#596194 - 06/09/1304:56 PMRe: Data mining
[Re: steveg]
garyW
mid-century modern
Registered: 04/19/02
Posts: 8329
Originally Posted By: steveg
He needs a chart.
…. because these classified super spy charts are so awesome … I would even join the debate to shut down the NSA because of their PPT graphics. I guess we can be proud that Hobo or Comic Sans wasn't used.
#596200 - 06/09/1309:59 PMRe: Data mining
[Re: garyW]
six_of_one
Pool Bar
Registered: 04/19/02
Posts: 4474
Loc: Alexandria, VA
Quote:
The Republican majority of both houses of the 109th Congress gave Bush the power of the Patriot Act to conduct data mining under the FISA court, and immunity to all of the telecommunications companies that he had previously abused his power to avoid FISA Court Warrants. [etc., etc.]
Yes. All the Republican's fault. Thank goodness the Democrats repealed all that authority once they took control of Congress. Oh ... wait ... Also: Reauthorized in 2011. Those darn Republicans =P
With the support of both parties, the government has actually been exercising the lawful powers Congress has given it -- that's not the scandal. The scandal is that it's lawful in the first place, which only now through these recent revelations are people awakening to. Of course the right nutwings are going to use this to blame Obama. But most of the concern I've seen isn't with the president, but that the government has such powers legally --big revelation to them, but that's a good thing.
To sweep this away by saying "well, it's been going on for years and is legal" doesn't mean it's not something people should be paying attention to. And just because it's Obama carrying on the policies of Bush doesn't make it okay or even innocuous. Is it unfair that it's under Obama's watch that people are upset? Perhaps.

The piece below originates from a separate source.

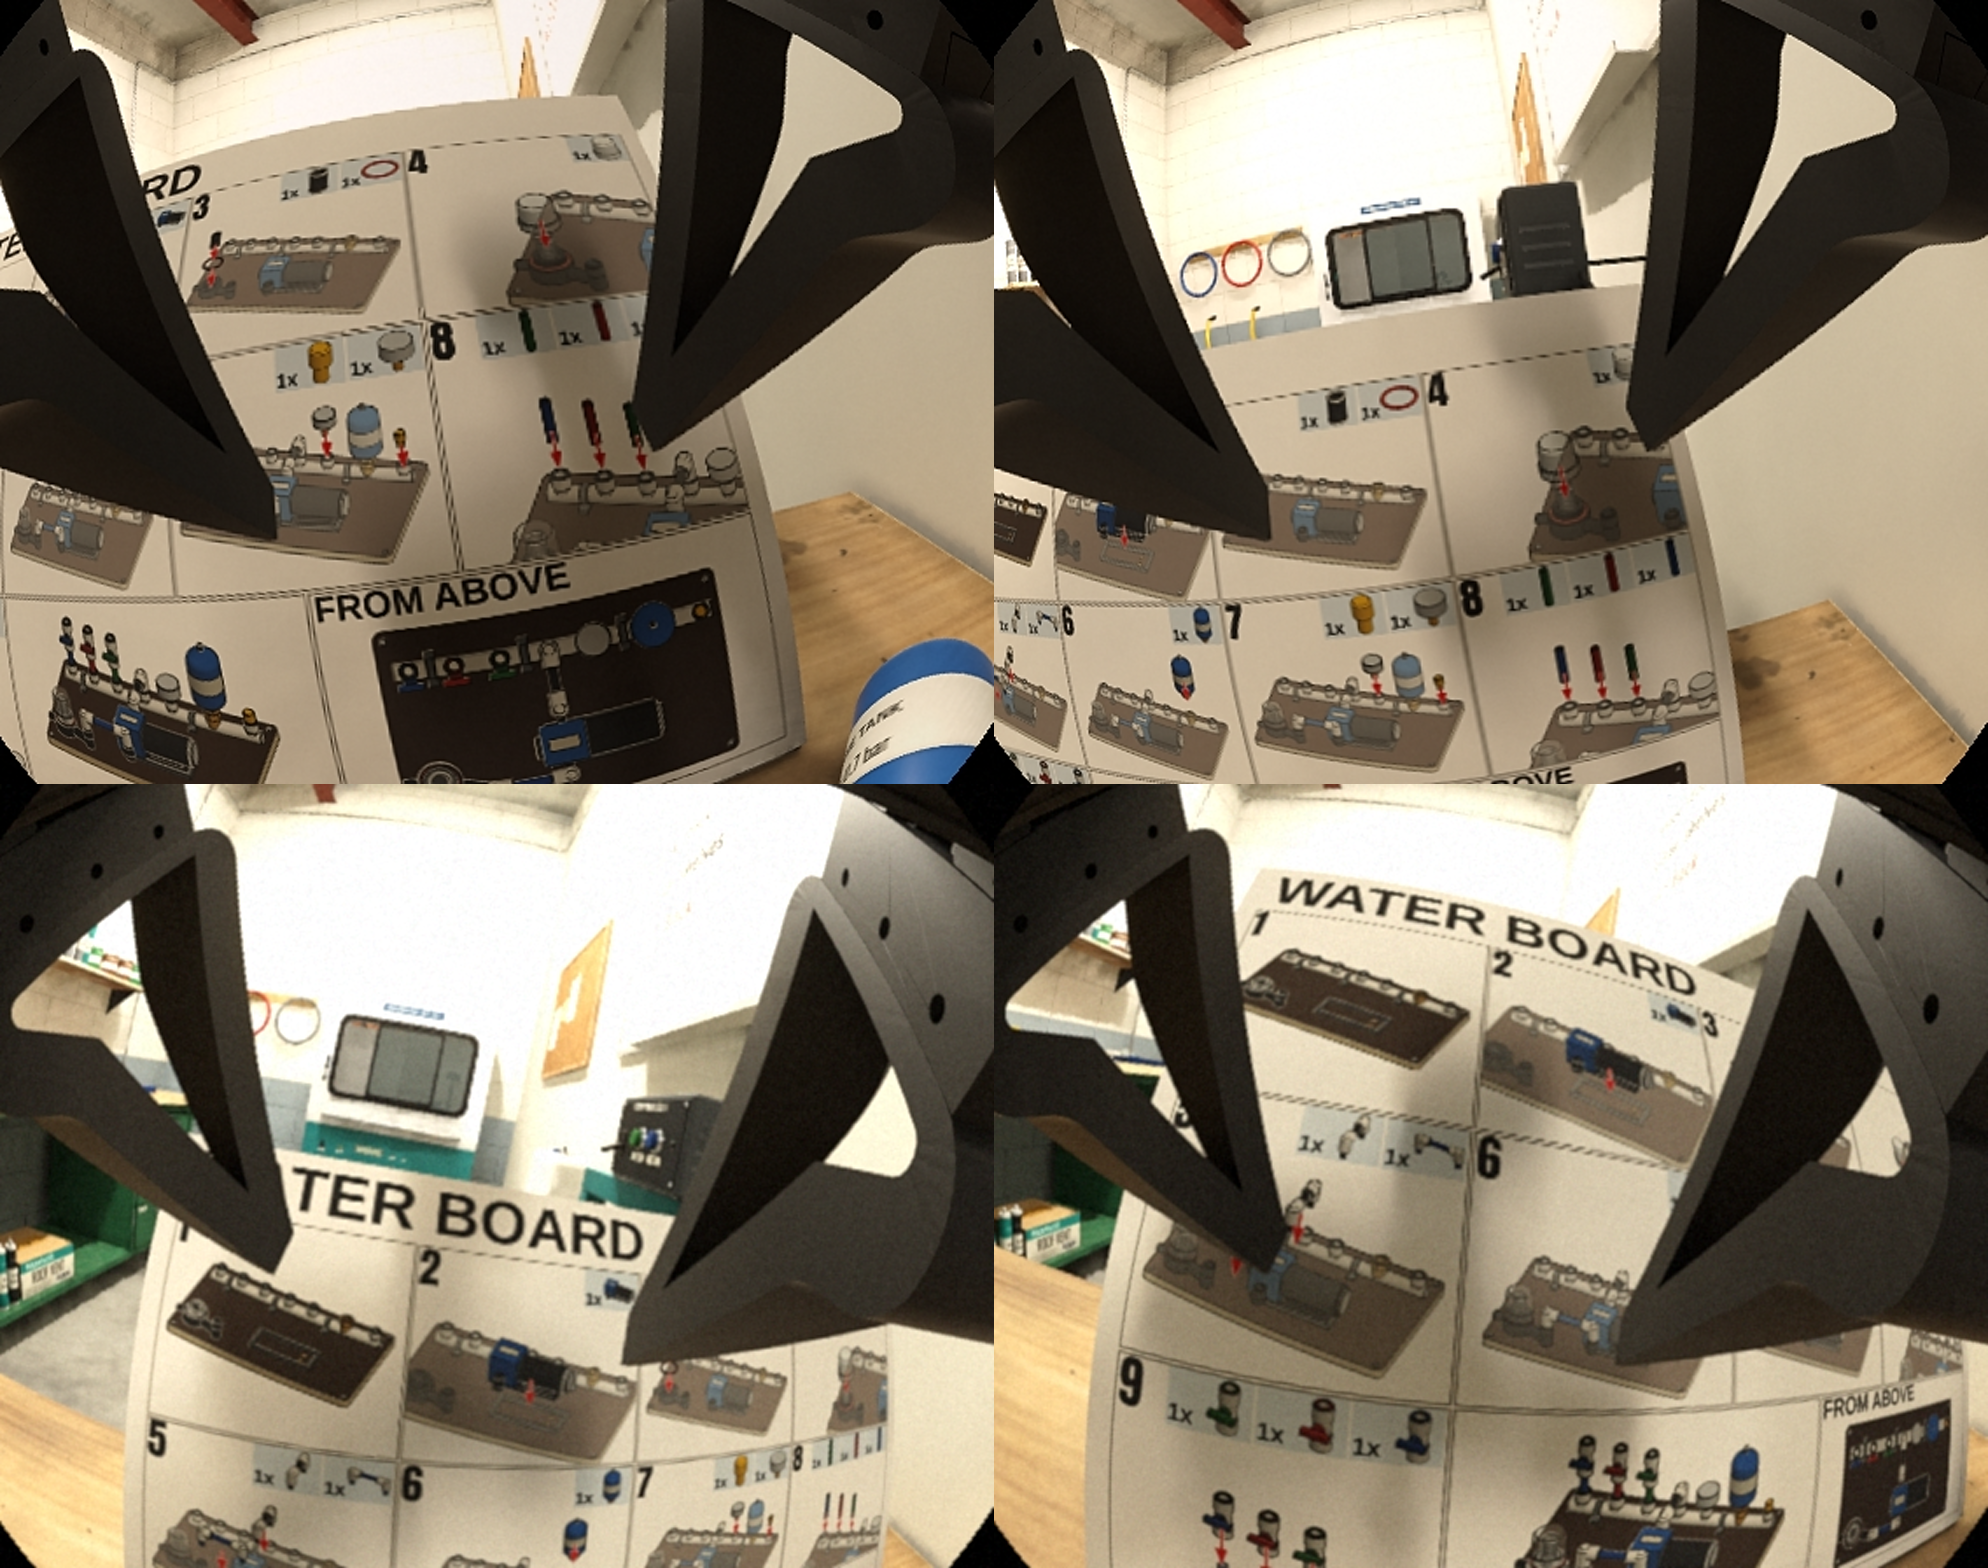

But that's part of the job and Barry is more than capable of wearing the big-boy pants and dealing with that.
Both right- and left-wing hacks are going to try to take advantage of these revelations, but the silver lining is that hopefully this now sticks a little bit more in the public eye and something can be done to remedy the excesses ...
#596201 - 06/09/1311:02 PMRe: Data mining
[Re: six_of_one]
garyW
mid-century modern
Registered: 04/19/02
Posts: 8329
Originally Posted By: six_of_one
[quote] All the Republican's fault.
Oh yeah, irony alert!
1. Congress voted to legalize expansive surveillance powers in 2001 (The USA PATRIOT ACT), 2008 (retroactive immunity for warrantless NSA wiretaps in the FISA Amendments Act), and in 2012 (renewing the FISA Amendments Act).
Congress declined to force administration transparency/honesty on secret interpretations of the law in 2001 (USA PATRIOT ACT), 2008 (NSA immunity), 2011 (the Wyden amendment to the NDAA, which would have required interpretations not be secret) & 2012 (the similar Markley amendment to the NDAA). Those last two actually got voted down, which means Congress voted to enable secret government legal interpretation.
3. The outrage of this "scandal" over the government’s ridiculously broad surveillance powers needs to be directed at CONGRESS, which keeps approving them while voting they stay secret.
garyW
mid-century modern
Registered: 04/19/02
Posts: 8329
Edward Snowden worked for the defense contractor Booz Allen Hamilton for 3 months, ending May 30. Glenn Greenwall has said he started working with this informant in February.
Sounds to me more like espionage than journalism.
What also is incredibly scary is the realization that thousands of private defense contractor firms control the flow of information, and how seemingly easy it was to let an operative with dubious intentions gain security clearance and access to all of it.
#596243 - 06/10/1304:01 PMRe: Data mining
[Re: yoyo52]
garyW
mid-century modern
Registered: 04/19/02
Posts: 8329
Will somebody in the media please ask the outraged Congressmen and their political pundits who authorized these defense contracts, who reviewed them, who voted to fund them. Did they appropriate HUNDREDS OF BILLIONS (I would est at least since 2001) of dollars to firms for NSA Patriot Act-required data mining, establishing surveillance networks and data storage without knowing what they were spending on?
#596245 - 06/10/1304:30 PMRe: Data mining
[Re: garyW]
steveg
Making a new reply.
Registered: 04/19/02
Posts: 27495
Loc: D'OHio
It's all opportunism on steroids. For the right, it one more "scandal" that despite originating under the Cheney badministration, is now an "Obama thing". For the left and the right, it's a lever Congress thinks it can use to get it's approval ratiung back above 10%.